Снаружи мне становится плохо… Сильно греет солнце, сильный ветер, делаю последнюю попытку, иначе завтра придется идти к врачу: прохожу немного вниз по течению Дуная, снимаю плащ, пиджак и рубашку и ложусь на берегу.

Пожалуй, вот здесь, в виду этого города, у воды, на камнях, рядом с ребятишками, которые удят, не обращая на меня внимания, неплохое место, чтобы подвести итог. Через несколько недель мне пятьдесят. Чем я могу похвастаться? Как я выполняю свою частную задачу?

По мосту Свободы ковыляет нищий на костылях: левая нога ампутирована до половины, правая в металлических шинах. Он маленького роста, сутулый, лицо вздуто, верхняя губа искусана, на лбу, когда он его обнажает, видна глубокая вмятина. Он останавливается над опорой моста, над выступом, обращенным к Буде, злыми глазами смотрит себе под ноги, ругаясь, сбрасывает костылем на мостовую кость и с кряхтением усаживается: у него есть свое место, он хочет использовать свой день.

Понаблюдать, как он берет монеты… Нет, не смотреть на него и ничего ему не давать.

Из чего надо исходить, подводя итоги? Разумеется, из «своей задачи». Но кто определяет задачу человека?

Определяет ее общество, критика, впоследствии история литературы, или она определяется независимо, самой индивидуальностью писателя? Для каждого, кто пишет, она может означать только одно: создать тот кусочек литературы, который в состоянии создать только он, и никто другой. В этом смысле он незаменим (разумеется, при условии, что то, что он делает, — литература); обществу следовало бы также исходить из этого представления о незаменимости.

Как берет деньги официант, который обслуживает за завтраком: в ту самую секунду, когда ты хочешь положить их на стол, он возникает в дверях кухни, не обращая на тебя никакого внимания, и движется к столику в конце зала.

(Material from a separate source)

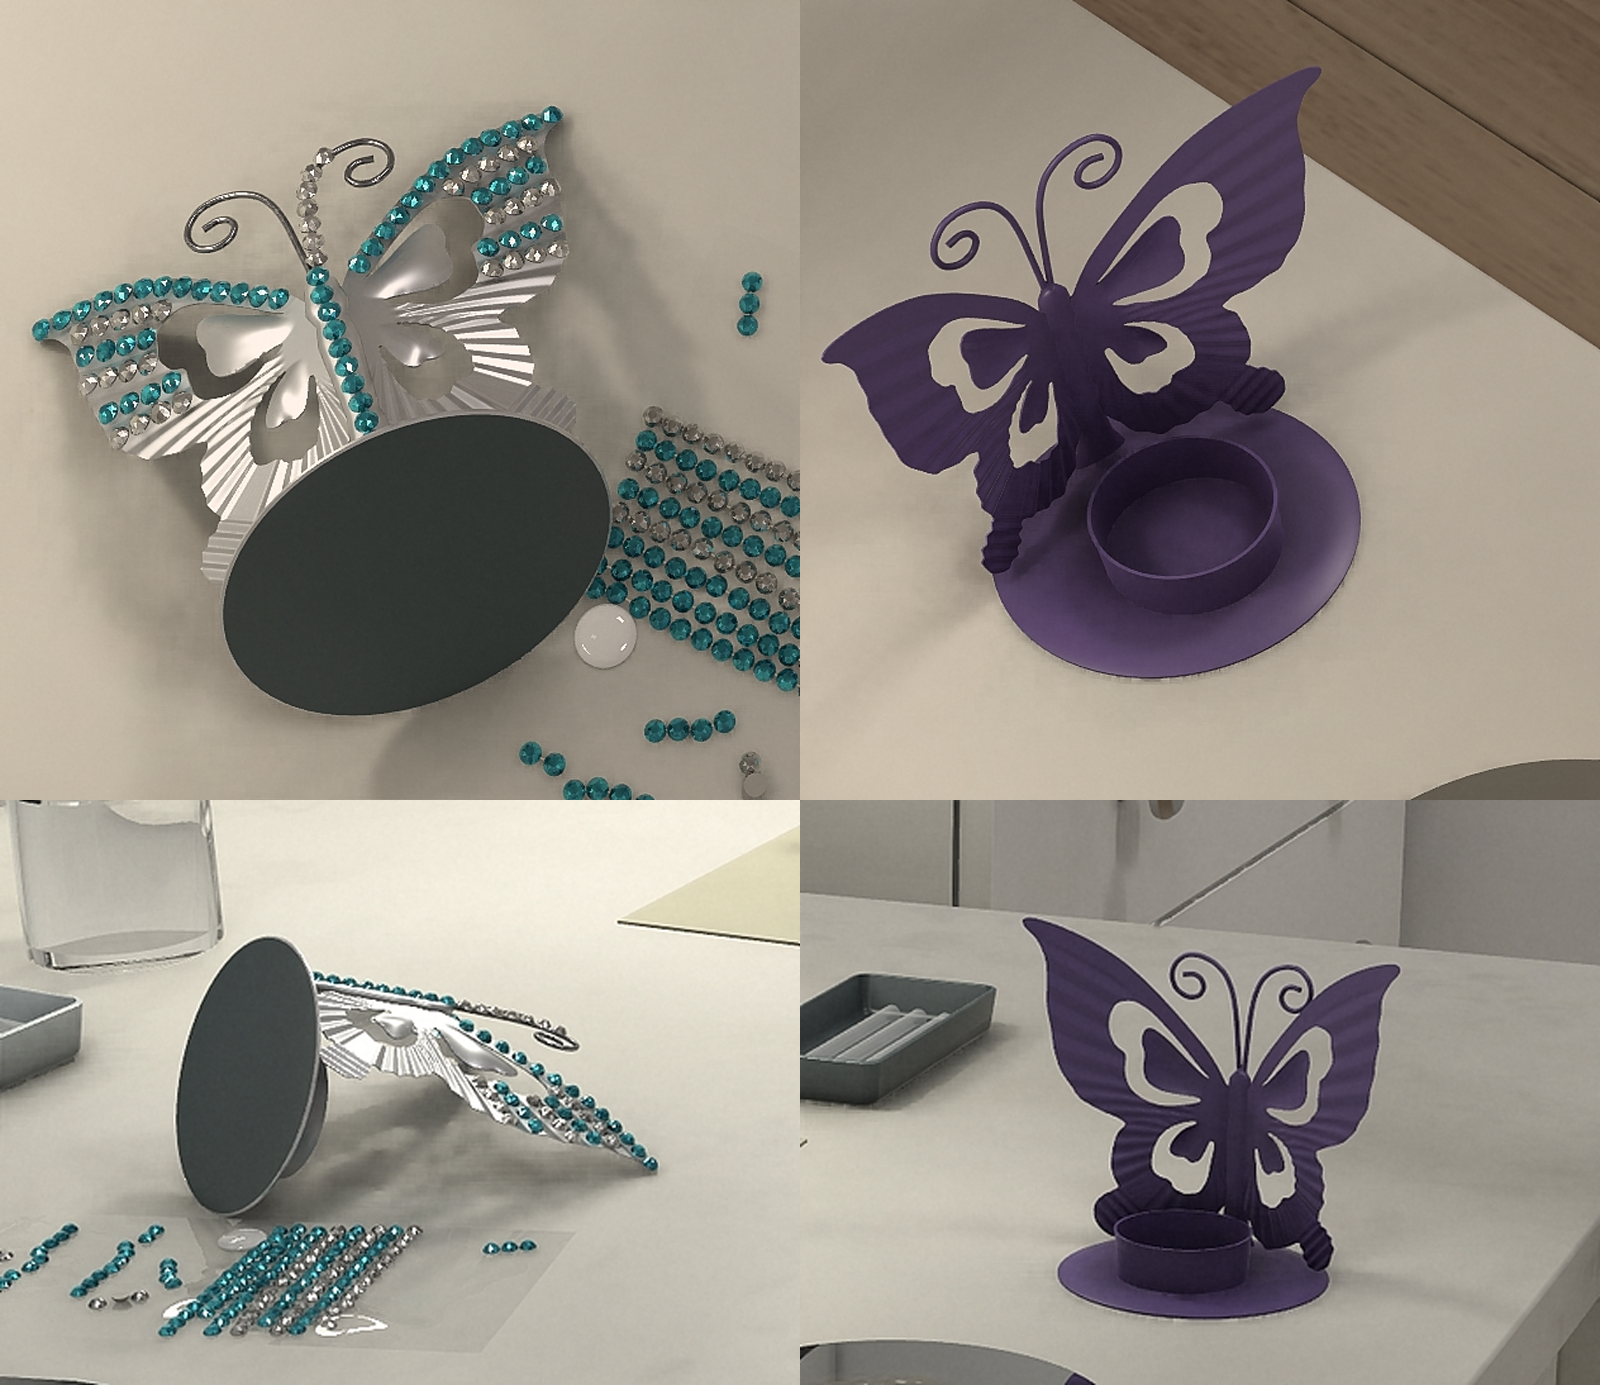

Ты не осмелился бы задержать его, если бы тебя не подбодрил его едва заметный кивок, означающий, что ты, только ты, именно ты, можешь задержать его в эту минуту. Ты протягиваешь ему деньги; он равнодушно, не опуская глаз, кладет их в карман, при этом, нисколько не замедляя шага, следует дальше в конец зала, где легкими поглаживаниями придает совершенную форму сложенной салфетке, провожая тебя, идущего к дверям, улыбкой и поклоном, глубина которого в точности соответствует твоим чаевым.

Меня прошибает пот, приступ дурноты, облегчение.

Нет мужества для работы, нет мужества, чтобы выйти на улицу, не хочется читать, не хочется есть, я ни с кем не условился о встрече, меня никто не ждет. Так чем же заняться? Займусь упражнениями на слова «острый» и «тупой».

СОН:

В комнату входят двое мужчин в башмаках, подбитых гвоздями, в грубых плащах и колпаках с кисточками. На спине у каждого вязанка только что наколотых дров. Они здороваются со мной. Я знаю, что они из деревни. Я предлагаю им снять свой груз и сесть, но они с сожалением качают головой. «Никак невозможно, — говорит один, тот, что повыше ростом, — иначе мы можем забыть их». «Ивы издалека тащите эти дрова?» — спрашиваю я. Тот, что пониже, кивает, а первый произносит с гордостью: «Мы несем их из Бернау». Я знаю, что они всю дорогу шли пешком, и спрашиваю, что в этих дровах особенного, ведь такие в любом лесу есть, и тогда оба удивленно глядят на меня, и теперь говорит второй: «Но их же нам подарили!»